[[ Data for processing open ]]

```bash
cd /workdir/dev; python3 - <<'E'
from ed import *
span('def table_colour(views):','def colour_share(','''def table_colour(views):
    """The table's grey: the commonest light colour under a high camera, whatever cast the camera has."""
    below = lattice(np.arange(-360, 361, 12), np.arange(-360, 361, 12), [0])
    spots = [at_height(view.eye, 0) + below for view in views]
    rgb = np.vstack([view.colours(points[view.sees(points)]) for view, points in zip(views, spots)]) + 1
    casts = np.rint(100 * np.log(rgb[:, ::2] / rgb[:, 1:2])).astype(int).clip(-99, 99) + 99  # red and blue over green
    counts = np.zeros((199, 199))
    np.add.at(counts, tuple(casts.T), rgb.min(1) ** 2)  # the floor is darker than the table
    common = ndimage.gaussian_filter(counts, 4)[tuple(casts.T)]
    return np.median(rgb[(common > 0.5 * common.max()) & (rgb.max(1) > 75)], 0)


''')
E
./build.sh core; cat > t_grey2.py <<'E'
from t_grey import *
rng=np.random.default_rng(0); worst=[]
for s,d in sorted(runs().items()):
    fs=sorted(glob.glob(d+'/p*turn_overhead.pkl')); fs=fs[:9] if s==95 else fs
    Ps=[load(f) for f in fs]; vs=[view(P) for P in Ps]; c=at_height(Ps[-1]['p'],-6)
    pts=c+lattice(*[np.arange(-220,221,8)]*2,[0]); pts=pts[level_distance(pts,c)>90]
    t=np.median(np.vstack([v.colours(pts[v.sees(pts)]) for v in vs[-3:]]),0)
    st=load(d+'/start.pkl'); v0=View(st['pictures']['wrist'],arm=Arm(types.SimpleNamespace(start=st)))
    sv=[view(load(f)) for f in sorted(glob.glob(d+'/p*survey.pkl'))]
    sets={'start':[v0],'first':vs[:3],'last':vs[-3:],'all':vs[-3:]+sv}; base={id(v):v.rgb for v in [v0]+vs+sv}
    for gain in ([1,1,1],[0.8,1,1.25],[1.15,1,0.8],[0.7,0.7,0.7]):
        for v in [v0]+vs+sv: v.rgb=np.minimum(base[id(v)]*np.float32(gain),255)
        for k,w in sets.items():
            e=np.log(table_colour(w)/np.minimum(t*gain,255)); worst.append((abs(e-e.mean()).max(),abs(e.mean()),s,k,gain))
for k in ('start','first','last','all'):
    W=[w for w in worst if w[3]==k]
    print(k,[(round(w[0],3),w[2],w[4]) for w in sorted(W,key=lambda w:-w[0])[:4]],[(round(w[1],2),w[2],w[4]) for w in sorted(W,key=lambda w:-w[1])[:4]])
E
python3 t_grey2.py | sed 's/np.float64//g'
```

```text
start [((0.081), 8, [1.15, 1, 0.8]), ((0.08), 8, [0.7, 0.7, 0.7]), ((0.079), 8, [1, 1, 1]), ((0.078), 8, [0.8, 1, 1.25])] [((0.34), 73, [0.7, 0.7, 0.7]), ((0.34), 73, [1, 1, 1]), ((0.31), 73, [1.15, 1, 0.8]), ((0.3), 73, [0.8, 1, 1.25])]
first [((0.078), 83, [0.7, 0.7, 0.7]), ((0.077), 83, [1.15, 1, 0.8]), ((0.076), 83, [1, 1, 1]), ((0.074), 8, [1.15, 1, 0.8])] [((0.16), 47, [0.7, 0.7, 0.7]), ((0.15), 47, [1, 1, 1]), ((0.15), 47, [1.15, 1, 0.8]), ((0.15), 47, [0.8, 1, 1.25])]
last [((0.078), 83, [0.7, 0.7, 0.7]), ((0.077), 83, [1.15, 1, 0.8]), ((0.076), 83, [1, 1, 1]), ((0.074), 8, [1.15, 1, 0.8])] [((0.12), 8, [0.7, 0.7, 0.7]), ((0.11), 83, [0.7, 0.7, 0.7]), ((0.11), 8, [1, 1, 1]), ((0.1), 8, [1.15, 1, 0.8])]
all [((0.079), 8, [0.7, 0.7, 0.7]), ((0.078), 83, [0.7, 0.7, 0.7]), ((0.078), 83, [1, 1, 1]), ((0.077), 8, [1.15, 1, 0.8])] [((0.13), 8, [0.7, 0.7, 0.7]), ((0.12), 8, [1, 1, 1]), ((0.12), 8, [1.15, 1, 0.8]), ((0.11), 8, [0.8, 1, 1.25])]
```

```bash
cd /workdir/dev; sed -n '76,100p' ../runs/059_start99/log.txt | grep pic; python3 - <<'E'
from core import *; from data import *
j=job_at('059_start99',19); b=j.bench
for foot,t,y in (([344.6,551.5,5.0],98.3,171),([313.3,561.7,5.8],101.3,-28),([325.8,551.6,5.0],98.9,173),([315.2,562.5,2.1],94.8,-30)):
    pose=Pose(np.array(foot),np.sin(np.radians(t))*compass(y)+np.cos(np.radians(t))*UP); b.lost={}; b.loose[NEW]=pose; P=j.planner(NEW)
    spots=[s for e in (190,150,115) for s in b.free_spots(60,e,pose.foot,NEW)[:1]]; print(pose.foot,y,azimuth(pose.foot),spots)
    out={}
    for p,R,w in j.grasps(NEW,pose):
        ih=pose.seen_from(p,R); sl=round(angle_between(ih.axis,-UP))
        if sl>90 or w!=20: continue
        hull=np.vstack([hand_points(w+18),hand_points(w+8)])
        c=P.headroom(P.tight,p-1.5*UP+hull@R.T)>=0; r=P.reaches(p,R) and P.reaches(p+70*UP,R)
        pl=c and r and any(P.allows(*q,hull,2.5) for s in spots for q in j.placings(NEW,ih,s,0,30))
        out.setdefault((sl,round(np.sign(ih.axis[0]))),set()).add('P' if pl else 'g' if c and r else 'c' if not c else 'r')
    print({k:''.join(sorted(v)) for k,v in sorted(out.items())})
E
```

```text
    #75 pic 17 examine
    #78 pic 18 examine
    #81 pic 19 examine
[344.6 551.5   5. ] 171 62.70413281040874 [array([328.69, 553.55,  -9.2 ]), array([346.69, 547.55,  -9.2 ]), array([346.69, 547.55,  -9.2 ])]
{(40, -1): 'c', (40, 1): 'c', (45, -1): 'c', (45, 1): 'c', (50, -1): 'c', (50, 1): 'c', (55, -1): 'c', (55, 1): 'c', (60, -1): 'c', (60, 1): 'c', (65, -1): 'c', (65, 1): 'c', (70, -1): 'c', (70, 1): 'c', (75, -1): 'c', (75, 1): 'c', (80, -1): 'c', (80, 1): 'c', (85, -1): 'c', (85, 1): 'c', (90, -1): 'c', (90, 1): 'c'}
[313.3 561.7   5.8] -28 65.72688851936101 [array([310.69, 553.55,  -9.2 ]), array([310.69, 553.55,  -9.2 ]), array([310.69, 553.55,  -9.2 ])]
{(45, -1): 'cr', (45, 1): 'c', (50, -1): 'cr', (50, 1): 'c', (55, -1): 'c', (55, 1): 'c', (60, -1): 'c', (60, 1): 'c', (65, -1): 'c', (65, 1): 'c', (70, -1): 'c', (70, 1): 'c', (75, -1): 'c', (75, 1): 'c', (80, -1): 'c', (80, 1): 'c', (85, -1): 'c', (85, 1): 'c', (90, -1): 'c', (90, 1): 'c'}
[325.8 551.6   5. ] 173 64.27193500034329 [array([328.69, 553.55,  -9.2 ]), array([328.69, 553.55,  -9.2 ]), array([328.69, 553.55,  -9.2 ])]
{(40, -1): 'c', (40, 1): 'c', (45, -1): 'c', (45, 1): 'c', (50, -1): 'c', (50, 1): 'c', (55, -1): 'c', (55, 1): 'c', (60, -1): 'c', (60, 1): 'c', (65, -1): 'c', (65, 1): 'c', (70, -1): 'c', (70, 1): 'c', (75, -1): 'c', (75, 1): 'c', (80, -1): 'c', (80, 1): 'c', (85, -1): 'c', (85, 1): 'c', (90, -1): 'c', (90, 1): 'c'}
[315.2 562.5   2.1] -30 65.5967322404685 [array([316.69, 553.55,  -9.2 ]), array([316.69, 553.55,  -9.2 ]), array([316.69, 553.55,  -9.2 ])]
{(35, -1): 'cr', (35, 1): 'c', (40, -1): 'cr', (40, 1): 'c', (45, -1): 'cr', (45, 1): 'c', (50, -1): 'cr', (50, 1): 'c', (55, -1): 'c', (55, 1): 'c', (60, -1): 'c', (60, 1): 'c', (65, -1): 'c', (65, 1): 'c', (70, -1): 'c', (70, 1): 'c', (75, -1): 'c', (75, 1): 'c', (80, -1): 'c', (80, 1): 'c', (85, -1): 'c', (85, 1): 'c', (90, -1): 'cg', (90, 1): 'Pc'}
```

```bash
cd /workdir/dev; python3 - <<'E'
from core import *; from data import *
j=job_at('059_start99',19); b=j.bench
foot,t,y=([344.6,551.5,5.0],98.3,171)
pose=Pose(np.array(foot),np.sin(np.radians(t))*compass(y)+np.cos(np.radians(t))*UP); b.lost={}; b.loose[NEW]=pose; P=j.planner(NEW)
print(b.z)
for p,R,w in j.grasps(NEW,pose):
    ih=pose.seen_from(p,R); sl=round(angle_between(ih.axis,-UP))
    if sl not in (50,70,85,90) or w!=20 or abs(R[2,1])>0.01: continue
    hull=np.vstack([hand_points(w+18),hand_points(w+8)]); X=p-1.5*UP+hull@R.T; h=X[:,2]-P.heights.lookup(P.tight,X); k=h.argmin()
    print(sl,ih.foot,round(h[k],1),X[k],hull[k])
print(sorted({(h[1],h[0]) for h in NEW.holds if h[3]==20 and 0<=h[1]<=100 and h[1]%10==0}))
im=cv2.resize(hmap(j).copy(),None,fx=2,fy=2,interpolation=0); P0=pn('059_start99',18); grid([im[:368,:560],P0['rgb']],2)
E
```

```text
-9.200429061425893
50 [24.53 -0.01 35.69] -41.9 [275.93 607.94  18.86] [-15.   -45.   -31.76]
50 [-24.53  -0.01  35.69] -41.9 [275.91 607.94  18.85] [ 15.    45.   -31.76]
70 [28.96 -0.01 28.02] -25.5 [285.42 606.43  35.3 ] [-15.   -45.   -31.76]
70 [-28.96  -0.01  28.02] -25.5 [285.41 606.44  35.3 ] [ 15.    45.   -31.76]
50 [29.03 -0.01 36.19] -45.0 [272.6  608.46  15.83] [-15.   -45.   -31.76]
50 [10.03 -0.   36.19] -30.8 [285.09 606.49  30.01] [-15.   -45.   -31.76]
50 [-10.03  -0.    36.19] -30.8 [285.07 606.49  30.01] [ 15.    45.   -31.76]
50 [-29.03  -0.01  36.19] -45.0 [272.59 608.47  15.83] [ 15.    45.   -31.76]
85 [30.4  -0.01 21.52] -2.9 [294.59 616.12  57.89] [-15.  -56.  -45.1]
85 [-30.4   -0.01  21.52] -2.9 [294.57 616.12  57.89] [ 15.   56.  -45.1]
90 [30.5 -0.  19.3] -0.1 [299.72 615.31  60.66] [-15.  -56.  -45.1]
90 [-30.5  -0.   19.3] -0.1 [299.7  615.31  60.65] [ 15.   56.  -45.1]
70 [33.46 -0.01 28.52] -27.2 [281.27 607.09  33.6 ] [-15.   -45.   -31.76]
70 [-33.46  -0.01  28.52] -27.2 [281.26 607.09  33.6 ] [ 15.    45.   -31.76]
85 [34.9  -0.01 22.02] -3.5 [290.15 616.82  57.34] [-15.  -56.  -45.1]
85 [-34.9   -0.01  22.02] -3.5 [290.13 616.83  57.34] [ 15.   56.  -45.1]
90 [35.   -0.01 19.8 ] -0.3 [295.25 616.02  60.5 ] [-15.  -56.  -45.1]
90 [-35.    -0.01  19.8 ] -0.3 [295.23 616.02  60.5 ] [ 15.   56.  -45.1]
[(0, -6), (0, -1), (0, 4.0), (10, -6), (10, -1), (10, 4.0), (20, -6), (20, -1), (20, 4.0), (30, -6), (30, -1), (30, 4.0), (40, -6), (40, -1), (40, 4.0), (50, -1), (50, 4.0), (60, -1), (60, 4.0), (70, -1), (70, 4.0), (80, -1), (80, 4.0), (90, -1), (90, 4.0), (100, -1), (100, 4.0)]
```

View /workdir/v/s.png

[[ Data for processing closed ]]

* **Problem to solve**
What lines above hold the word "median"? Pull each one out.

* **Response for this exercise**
    return np.median(rgb[(common > 0.5 * common.max()) & (rgb.max(1) > 75)], 0)
    t=np.median(np.vstack([v.colours(pts[v.sees(pts)]) for v in vs[-3:]]),0)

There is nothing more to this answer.